There are both civil and criminal penalties for breaching the Act. The
Information Commissioner has published a draft code on the use of personal data
in the workplace. It is intended to help employers comply with the Act and
establish good practice regarding the handling of personal data in the
workplace.

The code applies to all aspects of monitoring employees in the workplace,
including the use of CCTV. While it is not legally enforceable, it contains the
Information Commissioner’s recommendations on how the legal requirements of the
Act can be complied with and may be cited in any enforcement action. The
company would, therefore, be strongly advised to follow the code. Under the
code, employers must:

– Ensure that they have a specific purpose for introducing the CCTV before
they put it into operation. This is important, as it will affect whether the monitoring,
particularly if it is to be covert, is permissible.

– Determine if and how the CCTV monitoring should be introduced by carrying
out a detailed impact assessment. This must take into account that the
monitoring must be no more than is necessary and proportionate to achieve the
business purpose. Accordingly, monitoring by CCTV in parts of the workplace
other than where the employer suspects that a criminal act is being committed
will not be justified.

– In most cases staff should be made aware that they are being monitored.
They should also know why the CCTV is being introduced. This is not necessary
where the monitoring is being introduced to prevent or detect criminal
activity, as it may tip off the person being monitored.

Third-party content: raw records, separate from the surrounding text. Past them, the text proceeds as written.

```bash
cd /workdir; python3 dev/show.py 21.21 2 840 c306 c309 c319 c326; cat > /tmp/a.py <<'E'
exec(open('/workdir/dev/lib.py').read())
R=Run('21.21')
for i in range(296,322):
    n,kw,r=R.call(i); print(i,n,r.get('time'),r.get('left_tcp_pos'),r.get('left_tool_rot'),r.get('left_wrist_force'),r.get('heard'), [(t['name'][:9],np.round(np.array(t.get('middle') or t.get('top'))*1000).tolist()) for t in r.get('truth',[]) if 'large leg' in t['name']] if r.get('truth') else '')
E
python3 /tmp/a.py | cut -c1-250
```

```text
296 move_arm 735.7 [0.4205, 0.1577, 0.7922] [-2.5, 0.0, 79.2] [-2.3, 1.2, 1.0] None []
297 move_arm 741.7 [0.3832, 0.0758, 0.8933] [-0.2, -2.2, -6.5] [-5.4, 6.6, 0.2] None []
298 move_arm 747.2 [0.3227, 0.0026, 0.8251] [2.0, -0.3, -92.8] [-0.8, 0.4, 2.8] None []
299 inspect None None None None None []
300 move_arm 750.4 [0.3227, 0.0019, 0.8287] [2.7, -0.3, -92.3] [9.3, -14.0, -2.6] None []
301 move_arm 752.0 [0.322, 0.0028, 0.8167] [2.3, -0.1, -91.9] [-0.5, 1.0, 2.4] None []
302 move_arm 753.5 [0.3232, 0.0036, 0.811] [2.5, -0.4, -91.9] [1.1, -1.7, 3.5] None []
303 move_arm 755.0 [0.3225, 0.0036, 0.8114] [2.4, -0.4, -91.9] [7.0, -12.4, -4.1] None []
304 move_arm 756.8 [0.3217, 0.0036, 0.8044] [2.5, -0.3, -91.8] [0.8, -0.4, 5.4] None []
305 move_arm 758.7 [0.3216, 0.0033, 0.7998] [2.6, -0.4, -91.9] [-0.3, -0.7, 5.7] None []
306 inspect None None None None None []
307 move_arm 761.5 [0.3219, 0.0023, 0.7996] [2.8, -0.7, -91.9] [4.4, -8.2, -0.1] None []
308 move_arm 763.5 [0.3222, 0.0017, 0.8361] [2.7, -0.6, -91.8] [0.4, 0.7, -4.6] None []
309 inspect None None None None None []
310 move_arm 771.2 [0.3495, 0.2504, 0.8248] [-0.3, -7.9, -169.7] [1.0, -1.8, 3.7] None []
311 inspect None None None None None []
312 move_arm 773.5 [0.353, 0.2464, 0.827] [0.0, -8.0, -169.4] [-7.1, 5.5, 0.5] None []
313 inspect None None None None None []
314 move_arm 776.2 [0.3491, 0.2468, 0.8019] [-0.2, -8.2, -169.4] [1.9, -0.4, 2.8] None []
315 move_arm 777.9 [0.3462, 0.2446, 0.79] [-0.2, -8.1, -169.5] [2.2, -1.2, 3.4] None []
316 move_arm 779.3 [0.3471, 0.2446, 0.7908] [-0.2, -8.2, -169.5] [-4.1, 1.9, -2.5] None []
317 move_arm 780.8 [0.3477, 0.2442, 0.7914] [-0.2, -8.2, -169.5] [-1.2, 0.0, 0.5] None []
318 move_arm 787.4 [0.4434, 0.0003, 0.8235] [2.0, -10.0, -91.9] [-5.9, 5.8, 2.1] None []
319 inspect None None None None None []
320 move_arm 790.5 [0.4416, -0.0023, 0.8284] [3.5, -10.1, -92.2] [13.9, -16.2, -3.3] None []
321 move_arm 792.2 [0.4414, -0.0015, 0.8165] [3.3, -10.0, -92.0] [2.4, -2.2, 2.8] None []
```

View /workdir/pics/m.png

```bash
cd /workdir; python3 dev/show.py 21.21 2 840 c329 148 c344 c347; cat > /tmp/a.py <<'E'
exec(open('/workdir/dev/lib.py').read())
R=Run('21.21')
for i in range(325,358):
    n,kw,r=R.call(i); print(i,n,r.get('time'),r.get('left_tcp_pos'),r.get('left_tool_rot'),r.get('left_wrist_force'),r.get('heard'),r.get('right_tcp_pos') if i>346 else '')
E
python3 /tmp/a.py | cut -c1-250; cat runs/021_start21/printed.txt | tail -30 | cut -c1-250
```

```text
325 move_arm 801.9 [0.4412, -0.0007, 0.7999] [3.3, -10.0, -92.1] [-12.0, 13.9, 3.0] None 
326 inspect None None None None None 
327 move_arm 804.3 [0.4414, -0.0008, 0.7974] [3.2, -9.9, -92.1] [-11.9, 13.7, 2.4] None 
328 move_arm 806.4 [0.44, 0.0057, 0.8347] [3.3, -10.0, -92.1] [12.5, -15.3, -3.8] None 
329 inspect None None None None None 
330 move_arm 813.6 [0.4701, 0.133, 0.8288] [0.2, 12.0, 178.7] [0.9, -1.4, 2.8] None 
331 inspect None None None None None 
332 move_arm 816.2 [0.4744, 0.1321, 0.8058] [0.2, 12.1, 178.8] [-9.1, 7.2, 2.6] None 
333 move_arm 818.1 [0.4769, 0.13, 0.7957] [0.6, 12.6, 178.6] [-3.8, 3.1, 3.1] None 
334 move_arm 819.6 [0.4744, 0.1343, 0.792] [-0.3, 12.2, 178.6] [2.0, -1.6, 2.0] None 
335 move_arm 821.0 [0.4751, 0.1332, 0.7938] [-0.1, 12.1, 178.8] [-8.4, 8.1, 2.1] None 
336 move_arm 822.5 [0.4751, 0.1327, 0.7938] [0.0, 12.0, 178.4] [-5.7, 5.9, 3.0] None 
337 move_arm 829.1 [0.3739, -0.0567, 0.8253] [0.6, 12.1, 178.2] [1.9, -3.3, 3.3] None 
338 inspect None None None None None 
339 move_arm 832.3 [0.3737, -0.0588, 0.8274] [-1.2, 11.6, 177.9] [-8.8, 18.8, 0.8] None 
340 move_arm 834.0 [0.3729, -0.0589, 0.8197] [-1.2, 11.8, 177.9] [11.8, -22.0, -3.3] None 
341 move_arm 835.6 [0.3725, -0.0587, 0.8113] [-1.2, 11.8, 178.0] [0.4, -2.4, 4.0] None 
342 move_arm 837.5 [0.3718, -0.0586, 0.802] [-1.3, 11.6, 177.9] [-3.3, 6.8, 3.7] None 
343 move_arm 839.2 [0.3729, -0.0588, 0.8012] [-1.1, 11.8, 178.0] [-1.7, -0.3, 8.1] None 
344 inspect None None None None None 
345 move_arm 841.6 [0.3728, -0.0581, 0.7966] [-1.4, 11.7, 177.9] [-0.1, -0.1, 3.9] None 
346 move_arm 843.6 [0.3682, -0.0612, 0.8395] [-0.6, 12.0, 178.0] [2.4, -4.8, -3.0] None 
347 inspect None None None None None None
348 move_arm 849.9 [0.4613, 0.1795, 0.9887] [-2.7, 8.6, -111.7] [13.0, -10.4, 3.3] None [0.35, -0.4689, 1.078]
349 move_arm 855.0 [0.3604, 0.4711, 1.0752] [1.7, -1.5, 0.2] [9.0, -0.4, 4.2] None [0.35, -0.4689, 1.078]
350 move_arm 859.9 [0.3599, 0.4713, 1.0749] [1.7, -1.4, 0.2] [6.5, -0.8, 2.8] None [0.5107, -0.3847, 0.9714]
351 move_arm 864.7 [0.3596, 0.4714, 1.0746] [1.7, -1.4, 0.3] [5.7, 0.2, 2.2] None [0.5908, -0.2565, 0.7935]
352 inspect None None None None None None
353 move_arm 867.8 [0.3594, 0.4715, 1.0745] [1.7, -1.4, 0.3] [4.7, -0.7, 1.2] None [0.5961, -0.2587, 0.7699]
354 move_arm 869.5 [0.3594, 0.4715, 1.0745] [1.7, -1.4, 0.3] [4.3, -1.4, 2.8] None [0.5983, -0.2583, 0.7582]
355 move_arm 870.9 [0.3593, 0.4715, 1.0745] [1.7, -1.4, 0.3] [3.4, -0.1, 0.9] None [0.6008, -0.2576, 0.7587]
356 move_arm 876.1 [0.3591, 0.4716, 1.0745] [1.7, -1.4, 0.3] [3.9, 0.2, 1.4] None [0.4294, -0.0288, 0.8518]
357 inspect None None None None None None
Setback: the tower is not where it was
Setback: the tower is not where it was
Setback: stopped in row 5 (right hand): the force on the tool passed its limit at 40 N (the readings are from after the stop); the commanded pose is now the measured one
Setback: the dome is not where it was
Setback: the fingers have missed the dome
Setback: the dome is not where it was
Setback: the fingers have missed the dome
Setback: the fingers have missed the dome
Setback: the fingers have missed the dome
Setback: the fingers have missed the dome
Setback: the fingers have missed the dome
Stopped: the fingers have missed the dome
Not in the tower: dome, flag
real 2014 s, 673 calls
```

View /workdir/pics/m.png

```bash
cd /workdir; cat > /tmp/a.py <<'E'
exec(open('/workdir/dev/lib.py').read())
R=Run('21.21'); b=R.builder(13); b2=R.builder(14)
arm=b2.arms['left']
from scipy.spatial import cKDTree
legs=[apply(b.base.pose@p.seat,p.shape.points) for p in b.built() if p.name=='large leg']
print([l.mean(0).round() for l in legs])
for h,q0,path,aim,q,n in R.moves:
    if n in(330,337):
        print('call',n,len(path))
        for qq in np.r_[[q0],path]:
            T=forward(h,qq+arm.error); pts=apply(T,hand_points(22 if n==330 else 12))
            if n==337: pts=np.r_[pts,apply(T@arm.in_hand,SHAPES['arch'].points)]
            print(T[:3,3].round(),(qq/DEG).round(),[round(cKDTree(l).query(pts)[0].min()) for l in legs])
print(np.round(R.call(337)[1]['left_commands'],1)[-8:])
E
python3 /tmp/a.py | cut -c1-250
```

– Visitors or customers who are likely to be captured by monitoring should
also be made aware that it is in operation and told the reasons why they are
being watched. However, again, this may not be practicable if it is likely to
tip-off the people the company wants to monitor.

– The employer must also not use personal information collected through CCTV
monitoring for purposes other than the prevention or detection of the criminal
activity for which monitoring was introduced. The only exception is when the
information is such that no reasonable employer could ignore it because, for
example, it reveals other criminal activity or gross misconduct. Once the
purpose for which the monitoring was introduced has been achieved the
monitoring must cease

– Lastly, all CCTV footage should be securely locked away from prying eyes.
The company has legal duties and responsibilities regarding the collection and
use of CCTV footage including a common law duty of confidence. Any footage
should only be used for the purposes for which it was intended and not be sold
or given to any unauthorised person.

HR issues

In Jackie’s case she needs to ensure that the employer ascertains the
purpose for which the CCTV surveillance is required.

The employer also needs to ensure that an impact assessment has been carried
out and that CCTV is necessary and proportionate for the purpose identified.

This assessment should consider a number of factors, such as the benefits of
monitoring, any adverse impact it might have on staff and whether the firm can
achieve similar benefits by using a less intrusive method.

The employer should also ensure all discussions regarding the CCTV
surveillance, including the impact assessment, are properly documented. If CCTV
is to be used, all employees affected need to know why (unless this defeats the
object of introducing the CCTV – such as the prevention or detection of
criminal activity).

The employer should also ensure that the CCTV is not used for any other
purposes and for no longer than is absolutely necessary.

In this case, Howard should be made aware of his duty not to misuse the
information collected by CCTV. He should also be instructed not to act on any
information collected by it without giving the employee an opportunity to
respond.

The information collected should be destroyed if it is not to be used for
the intended purpose, unless other misconduct is revealed.